Jack Blum is an associate in the firm’s Employment Disputes, Litigation, and Arbitration practice, where he represents employers in connection with a wide range of employment law issues. Jack has extensive experience in defending employers against claims by their employees in federal and state courts, as well as before government agencies like the EEOC, Department of Labor, and state human rights commissions. Jack aggressively defends his client’s personnel practices and decisions while not losing sight of their underlying business goals and objectives. Jack represents clients in all aspects of complex employment litigation and has advised and defended employer clients regarding a wide variety of employee claims, including:

• Employment discrimination, harassment, and retaliation
• Wage and hour
• Employment contract disputes
• Independent contractor/employee misclassification audits 
• Tort claims arising out of the employment relationship

Jack also has extensive experience representing parties in litigation arising from employee mobility, including claims involving non-competition, non-solicitation, and confidentiality agreements as well as the misappropriation of trade secrets. Significantly, Jack has experience in both prosecuting and defending these claims and is, therefore, able to offer clients a well-rounded assessment of their options and courses of action. Jack also has experience redressing employee data breaches under the Computer Fraud and Abuse Act.
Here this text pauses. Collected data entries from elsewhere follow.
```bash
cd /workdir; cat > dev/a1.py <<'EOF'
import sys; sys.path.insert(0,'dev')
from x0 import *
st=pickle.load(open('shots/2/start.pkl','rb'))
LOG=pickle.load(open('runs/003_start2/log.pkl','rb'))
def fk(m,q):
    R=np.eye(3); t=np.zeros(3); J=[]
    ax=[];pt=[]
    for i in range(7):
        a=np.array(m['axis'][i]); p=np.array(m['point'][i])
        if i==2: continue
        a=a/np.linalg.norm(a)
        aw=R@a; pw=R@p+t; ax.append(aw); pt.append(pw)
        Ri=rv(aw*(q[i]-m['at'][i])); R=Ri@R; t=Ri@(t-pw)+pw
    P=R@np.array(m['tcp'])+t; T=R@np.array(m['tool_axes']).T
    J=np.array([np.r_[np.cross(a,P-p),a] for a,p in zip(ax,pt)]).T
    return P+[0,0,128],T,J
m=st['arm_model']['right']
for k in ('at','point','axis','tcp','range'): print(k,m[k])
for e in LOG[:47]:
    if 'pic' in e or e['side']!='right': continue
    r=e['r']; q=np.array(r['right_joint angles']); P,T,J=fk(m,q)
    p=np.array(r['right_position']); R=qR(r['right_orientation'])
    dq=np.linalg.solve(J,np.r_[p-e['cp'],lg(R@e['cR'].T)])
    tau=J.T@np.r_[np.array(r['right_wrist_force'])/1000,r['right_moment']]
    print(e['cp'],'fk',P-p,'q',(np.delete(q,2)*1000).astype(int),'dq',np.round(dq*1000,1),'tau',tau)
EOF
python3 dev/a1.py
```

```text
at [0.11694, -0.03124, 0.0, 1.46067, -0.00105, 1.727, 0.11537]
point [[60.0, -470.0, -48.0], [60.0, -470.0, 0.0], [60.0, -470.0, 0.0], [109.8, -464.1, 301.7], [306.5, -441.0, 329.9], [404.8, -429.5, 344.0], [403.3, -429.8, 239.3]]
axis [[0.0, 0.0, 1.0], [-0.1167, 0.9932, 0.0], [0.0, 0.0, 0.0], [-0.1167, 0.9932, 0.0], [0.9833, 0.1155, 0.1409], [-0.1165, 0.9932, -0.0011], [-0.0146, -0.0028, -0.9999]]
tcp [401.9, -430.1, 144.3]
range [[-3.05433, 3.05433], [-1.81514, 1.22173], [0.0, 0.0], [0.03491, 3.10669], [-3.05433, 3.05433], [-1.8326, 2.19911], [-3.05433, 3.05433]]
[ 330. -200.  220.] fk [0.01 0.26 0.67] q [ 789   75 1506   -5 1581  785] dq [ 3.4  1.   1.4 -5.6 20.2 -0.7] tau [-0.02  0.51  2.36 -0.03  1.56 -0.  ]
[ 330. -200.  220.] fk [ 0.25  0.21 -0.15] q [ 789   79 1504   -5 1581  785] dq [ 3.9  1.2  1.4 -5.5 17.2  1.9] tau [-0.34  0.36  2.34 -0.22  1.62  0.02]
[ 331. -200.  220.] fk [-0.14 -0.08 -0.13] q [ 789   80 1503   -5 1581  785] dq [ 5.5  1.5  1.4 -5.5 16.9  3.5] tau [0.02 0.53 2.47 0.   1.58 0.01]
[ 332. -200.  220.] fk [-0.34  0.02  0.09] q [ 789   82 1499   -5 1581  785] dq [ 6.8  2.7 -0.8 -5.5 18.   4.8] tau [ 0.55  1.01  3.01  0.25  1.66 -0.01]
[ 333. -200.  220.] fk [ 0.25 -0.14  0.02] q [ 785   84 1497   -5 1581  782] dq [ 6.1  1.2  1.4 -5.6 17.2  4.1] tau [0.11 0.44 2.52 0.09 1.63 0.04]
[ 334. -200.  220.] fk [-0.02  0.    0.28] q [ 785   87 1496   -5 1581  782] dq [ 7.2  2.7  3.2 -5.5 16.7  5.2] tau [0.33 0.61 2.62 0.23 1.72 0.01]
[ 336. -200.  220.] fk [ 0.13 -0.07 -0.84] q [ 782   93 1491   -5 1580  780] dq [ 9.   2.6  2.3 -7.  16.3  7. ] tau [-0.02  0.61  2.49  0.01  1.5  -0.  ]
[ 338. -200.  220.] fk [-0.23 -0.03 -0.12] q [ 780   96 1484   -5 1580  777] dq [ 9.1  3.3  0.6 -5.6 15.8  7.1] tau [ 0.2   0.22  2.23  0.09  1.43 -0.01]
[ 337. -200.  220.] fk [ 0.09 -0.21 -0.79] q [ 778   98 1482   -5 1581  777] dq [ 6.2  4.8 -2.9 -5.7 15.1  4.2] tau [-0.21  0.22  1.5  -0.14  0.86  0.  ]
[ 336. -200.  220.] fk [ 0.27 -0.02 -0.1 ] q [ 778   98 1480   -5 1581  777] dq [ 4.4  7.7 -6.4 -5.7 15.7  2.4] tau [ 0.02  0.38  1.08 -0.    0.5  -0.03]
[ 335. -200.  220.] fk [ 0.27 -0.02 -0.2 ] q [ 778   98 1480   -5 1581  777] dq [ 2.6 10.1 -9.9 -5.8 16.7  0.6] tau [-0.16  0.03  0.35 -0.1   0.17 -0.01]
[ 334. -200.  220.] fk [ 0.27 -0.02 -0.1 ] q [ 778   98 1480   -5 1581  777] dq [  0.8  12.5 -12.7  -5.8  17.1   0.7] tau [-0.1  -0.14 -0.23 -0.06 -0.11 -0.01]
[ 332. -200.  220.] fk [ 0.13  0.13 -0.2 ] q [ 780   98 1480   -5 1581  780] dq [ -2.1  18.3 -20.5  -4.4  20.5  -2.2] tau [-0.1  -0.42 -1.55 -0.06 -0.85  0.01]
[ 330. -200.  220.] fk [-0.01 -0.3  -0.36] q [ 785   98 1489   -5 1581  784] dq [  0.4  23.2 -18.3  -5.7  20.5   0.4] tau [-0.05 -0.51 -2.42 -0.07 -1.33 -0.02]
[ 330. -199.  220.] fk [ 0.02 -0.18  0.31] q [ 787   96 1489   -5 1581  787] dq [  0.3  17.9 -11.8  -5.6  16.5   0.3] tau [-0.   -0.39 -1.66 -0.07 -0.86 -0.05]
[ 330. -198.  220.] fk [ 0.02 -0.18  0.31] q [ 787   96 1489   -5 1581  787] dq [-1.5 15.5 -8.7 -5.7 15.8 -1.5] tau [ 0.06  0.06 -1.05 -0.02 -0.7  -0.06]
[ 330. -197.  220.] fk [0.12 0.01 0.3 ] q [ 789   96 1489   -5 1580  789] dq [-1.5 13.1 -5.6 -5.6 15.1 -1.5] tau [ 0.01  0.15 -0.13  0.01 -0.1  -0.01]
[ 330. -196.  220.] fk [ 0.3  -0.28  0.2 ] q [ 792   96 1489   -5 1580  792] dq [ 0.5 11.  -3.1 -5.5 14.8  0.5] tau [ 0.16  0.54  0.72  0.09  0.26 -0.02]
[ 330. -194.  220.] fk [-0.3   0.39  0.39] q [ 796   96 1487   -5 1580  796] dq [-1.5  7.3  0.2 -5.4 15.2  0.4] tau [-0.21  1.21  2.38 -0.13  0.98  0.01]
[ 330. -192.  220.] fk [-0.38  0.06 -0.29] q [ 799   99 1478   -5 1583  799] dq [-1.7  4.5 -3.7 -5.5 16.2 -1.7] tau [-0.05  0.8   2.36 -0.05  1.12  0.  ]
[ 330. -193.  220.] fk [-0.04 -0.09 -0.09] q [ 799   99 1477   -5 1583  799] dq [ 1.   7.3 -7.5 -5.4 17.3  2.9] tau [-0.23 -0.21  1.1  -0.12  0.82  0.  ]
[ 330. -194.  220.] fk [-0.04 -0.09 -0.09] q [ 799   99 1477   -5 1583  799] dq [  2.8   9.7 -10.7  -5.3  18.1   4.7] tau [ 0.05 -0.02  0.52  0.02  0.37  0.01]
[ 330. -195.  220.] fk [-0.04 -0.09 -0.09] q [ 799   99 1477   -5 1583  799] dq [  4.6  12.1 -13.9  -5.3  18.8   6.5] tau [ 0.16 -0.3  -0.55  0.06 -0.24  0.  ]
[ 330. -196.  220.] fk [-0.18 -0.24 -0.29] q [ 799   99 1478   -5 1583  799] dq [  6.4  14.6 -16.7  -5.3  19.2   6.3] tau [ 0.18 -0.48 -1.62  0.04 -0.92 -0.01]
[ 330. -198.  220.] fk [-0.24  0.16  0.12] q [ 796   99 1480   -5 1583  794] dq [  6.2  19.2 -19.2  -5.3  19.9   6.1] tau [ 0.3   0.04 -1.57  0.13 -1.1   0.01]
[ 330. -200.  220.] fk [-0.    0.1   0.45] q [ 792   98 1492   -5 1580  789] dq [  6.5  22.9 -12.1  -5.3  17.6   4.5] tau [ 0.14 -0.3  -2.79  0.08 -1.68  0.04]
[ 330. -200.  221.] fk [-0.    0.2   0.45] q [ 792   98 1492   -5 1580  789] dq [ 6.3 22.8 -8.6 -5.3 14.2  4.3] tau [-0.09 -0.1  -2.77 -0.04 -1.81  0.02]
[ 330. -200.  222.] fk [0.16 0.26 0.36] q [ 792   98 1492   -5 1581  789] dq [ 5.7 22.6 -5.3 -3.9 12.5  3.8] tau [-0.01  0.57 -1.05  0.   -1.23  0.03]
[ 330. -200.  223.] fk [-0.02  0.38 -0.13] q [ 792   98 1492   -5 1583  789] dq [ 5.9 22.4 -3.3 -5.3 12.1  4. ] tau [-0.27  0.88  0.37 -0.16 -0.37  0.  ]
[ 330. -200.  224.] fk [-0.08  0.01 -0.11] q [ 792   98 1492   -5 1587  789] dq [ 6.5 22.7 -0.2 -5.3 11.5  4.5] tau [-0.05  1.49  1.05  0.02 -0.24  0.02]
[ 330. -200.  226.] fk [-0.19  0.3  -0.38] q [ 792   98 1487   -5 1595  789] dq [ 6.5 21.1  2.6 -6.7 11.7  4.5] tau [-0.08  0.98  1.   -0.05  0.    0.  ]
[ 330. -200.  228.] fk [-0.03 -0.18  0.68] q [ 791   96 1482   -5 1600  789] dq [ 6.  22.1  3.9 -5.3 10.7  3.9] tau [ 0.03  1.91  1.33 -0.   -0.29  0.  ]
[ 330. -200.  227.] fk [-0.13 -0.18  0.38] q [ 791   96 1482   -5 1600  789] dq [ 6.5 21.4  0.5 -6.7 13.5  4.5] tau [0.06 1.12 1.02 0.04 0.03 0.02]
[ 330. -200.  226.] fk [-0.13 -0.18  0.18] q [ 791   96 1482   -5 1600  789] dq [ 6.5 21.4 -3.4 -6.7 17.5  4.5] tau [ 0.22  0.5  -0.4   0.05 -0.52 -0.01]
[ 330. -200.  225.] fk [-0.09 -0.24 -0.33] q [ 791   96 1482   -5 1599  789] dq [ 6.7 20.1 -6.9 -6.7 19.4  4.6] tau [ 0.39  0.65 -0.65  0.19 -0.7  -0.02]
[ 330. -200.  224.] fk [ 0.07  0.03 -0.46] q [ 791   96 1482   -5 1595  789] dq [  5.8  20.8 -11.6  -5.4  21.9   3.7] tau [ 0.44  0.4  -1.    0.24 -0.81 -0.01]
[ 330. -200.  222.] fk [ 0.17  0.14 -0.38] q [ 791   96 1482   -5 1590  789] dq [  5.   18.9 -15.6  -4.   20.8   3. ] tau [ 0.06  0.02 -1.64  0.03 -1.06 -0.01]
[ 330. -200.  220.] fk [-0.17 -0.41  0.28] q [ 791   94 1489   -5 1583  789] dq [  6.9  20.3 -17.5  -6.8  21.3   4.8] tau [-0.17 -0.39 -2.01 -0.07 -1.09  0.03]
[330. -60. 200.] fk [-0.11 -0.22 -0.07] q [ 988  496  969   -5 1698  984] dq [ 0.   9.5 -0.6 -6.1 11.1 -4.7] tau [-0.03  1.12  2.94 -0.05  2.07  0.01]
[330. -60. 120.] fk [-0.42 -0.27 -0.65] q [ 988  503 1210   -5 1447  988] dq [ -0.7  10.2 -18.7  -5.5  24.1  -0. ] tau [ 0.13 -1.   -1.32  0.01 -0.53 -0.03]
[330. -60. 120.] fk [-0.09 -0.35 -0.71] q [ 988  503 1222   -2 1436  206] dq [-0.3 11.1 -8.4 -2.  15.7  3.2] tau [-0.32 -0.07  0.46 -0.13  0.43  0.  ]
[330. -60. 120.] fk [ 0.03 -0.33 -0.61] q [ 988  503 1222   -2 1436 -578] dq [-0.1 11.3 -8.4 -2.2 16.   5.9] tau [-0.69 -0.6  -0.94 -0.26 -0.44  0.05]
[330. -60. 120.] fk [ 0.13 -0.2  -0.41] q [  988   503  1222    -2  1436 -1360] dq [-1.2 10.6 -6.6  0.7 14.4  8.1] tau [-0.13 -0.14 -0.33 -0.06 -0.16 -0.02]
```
Jack also has a background in employment counseling, where he has worked closely with in-house counsel, human resources personnel, and business executives to craft personnel policies that meet the client’s business requirements while complying with applicable laws. Jack has particular experience in assisting clients with issues relating to employee/independent contractor classifications, and regularly advises clients regarding the defensibility of classifications, drafts independent contractor agreements to provide the strongest possible arguments in support of the classification, and defends misclassification claims asserted by employees and government agencies. Jack also walks clients through sensitive personnel actions to reduce the potential for litigation or at least best position the client in the event that litigation is inevitable. Jack draws heavily upon this counseling experience in representing clients in litigation.

During law school, Jack served as a legal intern in the U.S. Securities and Exchange Commission’s Office of the Inspector General where he contributed to several high-profile internal investigations, and also interned with the Maryland Attorney General’s Office.